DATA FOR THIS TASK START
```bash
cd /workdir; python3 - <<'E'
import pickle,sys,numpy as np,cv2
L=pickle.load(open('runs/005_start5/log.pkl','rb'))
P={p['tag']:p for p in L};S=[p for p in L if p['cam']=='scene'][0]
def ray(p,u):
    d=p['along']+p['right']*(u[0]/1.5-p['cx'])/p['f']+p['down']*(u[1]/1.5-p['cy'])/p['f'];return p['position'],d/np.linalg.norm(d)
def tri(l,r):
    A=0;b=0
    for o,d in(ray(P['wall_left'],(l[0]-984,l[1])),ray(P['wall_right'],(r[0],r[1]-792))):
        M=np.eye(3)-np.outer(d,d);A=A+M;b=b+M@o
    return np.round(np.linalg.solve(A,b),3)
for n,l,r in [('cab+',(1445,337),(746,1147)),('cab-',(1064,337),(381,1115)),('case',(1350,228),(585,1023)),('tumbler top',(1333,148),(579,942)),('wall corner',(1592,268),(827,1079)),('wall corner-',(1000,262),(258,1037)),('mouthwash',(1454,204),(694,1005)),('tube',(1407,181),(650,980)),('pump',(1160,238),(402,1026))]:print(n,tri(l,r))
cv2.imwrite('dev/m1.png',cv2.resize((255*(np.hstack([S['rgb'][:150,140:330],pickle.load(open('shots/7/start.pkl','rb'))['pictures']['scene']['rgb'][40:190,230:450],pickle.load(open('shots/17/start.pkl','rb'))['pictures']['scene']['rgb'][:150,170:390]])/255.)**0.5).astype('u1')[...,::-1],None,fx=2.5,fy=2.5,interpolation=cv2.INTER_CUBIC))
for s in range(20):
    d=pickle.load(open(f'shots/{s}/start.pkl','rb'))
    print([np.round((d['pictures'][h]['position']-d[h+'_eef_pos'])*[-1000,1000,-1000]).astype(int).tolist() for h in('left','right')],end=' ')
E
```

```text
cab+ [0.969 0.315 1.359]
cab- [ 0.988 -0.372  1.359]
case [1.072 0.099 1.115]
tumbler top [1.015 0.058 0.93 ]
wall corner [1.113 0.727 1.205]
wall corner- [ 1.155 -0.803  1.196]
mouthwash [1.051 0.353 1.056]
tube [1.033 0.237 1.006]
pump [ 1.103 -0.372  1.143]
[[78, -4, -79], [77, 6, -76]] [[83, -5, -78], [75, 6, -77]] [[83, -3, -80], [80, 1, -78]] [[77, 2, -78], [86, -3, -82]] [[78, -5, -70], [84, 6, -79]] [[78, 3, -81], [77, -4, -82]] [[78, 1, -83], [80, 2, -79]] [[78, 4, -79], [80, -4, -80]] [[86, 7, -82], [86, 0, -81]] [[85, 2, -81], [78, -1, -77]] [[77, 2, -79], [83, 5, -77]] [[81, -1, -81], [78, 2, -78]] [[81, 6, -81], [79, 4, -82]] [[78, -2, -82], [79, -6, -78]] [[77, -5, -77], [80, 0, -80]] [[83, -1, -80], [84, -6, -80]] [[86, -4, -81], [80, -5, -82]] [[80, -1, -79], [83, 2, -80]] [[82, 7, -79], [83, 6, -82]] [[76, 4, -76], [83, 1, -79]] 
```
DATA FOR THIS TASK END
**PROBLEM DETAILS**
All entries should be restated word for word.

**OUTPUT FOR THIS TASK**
```bash
cd /workdir; python3 - <<'E'
import pickle,sys,numpy as np,cv2
L=pickle.load(open('runs/005_start5/log.pkl','rb'))
P={p['tag']:p for p in L};S=[p for p in L if p['cam']=='scene'][0]
def ray(p,u):
    d=p['along']+p['right']*(u[0]/1.5-p['cx'])/p['f']+p['down']*(u[1]/1.5-p['cy'])/p['f'];return p['position'],d/np.linalg.norm(d)
def tri(l,r):
    A=0;b=0
    for o,d in(ray(P['wall_left'],(l[0]-984,l[1])),ray(P['wall_right'],(r[0],r[1]-792))):
        M=np.eye(3)-np.outer(d,d);A=A+M;b=b+M@o
    return np.round(np.linalg.solve(A,b),3)
for n,l,r in [('cab+',(1445,337),(746,1147)),('cab-',(1064,337),(381,1115)),('case',(1350,228),(585,1023)),('tumbler top',(1333,148),(579,942)),('wall corner',(1592,268),(827,1079)),('wall corner-',(1000,262),(258,1037)),('mouthwash',(1454,204),(694,1005)),('tube',(1407,181),(650,980)),('pump',(1160,238),(402,1026))]:print(n,tri(l,r))
cv2.imwrite('dev/m1.png',cv2.resize((255*(np.hstack([S['rgb'][:150,140:330],pickle.load(open('shots/7/start.pkl','rb'))['pictures']['scene']['rgb'][40:190,230:450],pickle.load(open('shots/17/start.pkl','rb'))['pictures']['scene']['rgb'][:150,170:390]])/255.)**0.5).astype('u1')[...,::-1],None,fx=2.5,fy=2.5,interpolation=cv2.INTER_CUBIC))
for s in range(20):
    d=pickle.load(open(f'shots/{s}/start.pkl','rb'))
    print([np.round((d['pictures'][h]['position']-d[h+'_eef_pos'])*[-1000,1000,-1000]).astype(int).tolist() for h in('left','right')],end=' ')
E
```

```text
cab+ [0.969 0.315 1.359]
cab- [ 0.988 -0.372  1.359]
case [1.072 0.099 1.115]
tumbler top [1.015 0.058 0.93 ]
wall corner [1.113 0.727 1.205]
wall corner- [ 1.155 -0.803  1.196]
mouthwash [1.051 0.353 1.056]
tube [1.033 0.237 1.006]
pump [ 1.103 -0.372  1.143]
[[78, -4, -79], [77, 6, -76]] [[83, -5, -78], [75, 6, -77]] [[83, -3, -80], [80, 1, -78]] [[77, 2, -78], [86, -3, -82]] [[78, -5, -70], [84, 6, -79]] [[78, 3, -81], [77, -4, -82]] [[78, 1, -83], [80, 2, -79]] [[78, 4, -79], [80, -4, -80]] [[86, 7, -82], [86, 0, -81]] [[85, 2, -81], [78, -1, -77]] [[77, 2, -79], [83, 5, -77]] [[81, -1, -81], [78, 2, -78]] [[81, 6, -81], [79, 4, -82]] [[78, -2, -82], [79, -6, -78]] [[77, -5, -77], [80, 0, -80]] [[83, -1, -80], [84, -6, -80]] [[86, -4, -81], [80, -5, -82]] [[80, -1, -79], [83, 2, -80]] [[82, 7, -79], [83, 6, -82]] [[76, 4, -76], [83, 1, -79]] 
```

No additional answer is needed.